JavaFX comes with a default set of layout containers, but people switching from SWT to JavaFX are probably used to the layout containers used in SWT. e(fx)clipse provides layout panels that use the same layout algorithms as known from the SWT world.

EMF-Edit integration

EMF itself has support to populate structured SWT controls like Lists, Tables, Trees and TreeTables with EMF objects. e(fx)clipse provides EMF edit hooks that can be used by JavaFX controls like ListView, TableView and TreeView. JavaFX8 added a TreeTableView that is supported as well.

OSGi integration

JavaFX does not work out of the box in OSGi.
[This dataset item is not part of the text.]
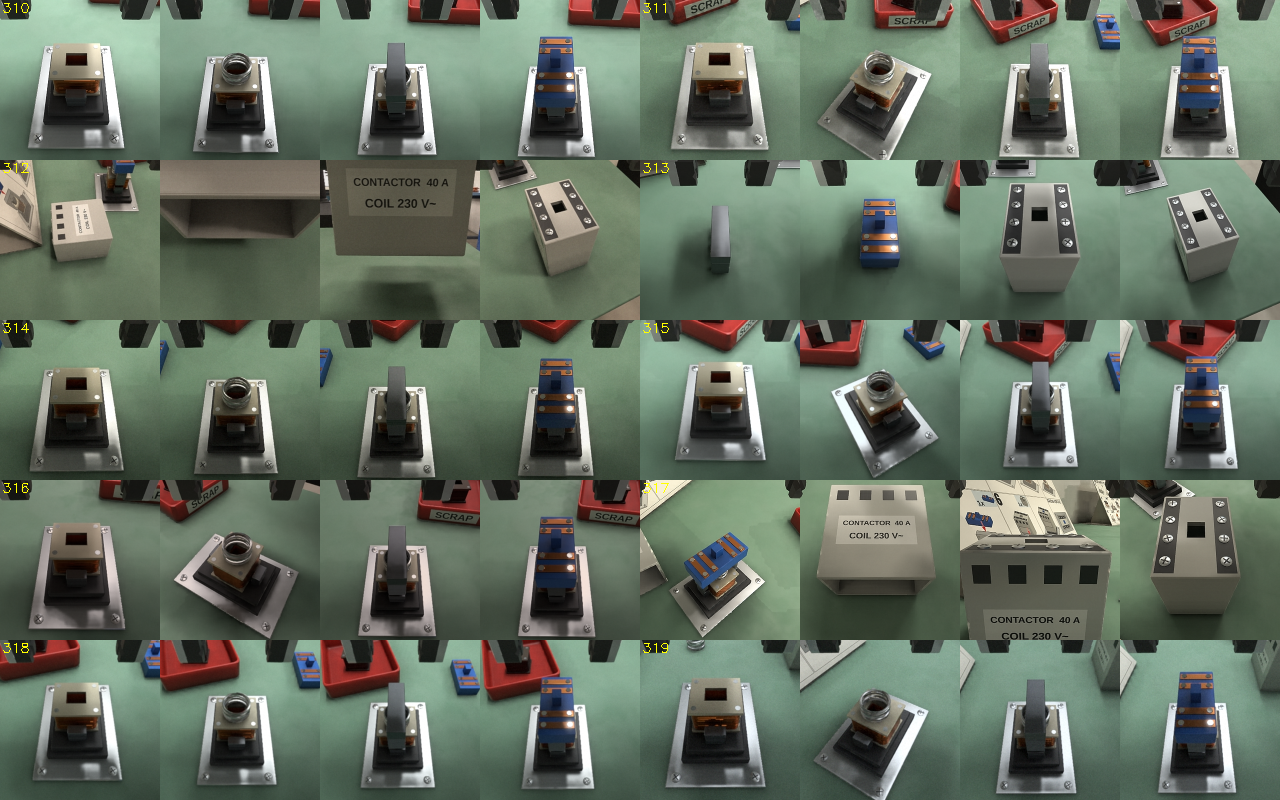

On Java 7, it was not found on any classpath and even though it is on the extension classpath in Java 8, it is not part of an EE. So Equinox will not wire JavaFX packages by default. e(fx)clipse provides an Equinox Adapter Hook, that integrates JavaFX into OSGi, so that developers don’t have to worry about this issue, too.

e4 integration

The Eclipse 4 framework was designed to be widget agnostic since day one. e(fx)clipse comes with a full implementation of the widget specific parts of the Eclipse 4 framework. So people can easily implement JavaFX applications of any complexity on top of the core Eclipse 4 concepts, like modelled applications, dependency injection and OSGi.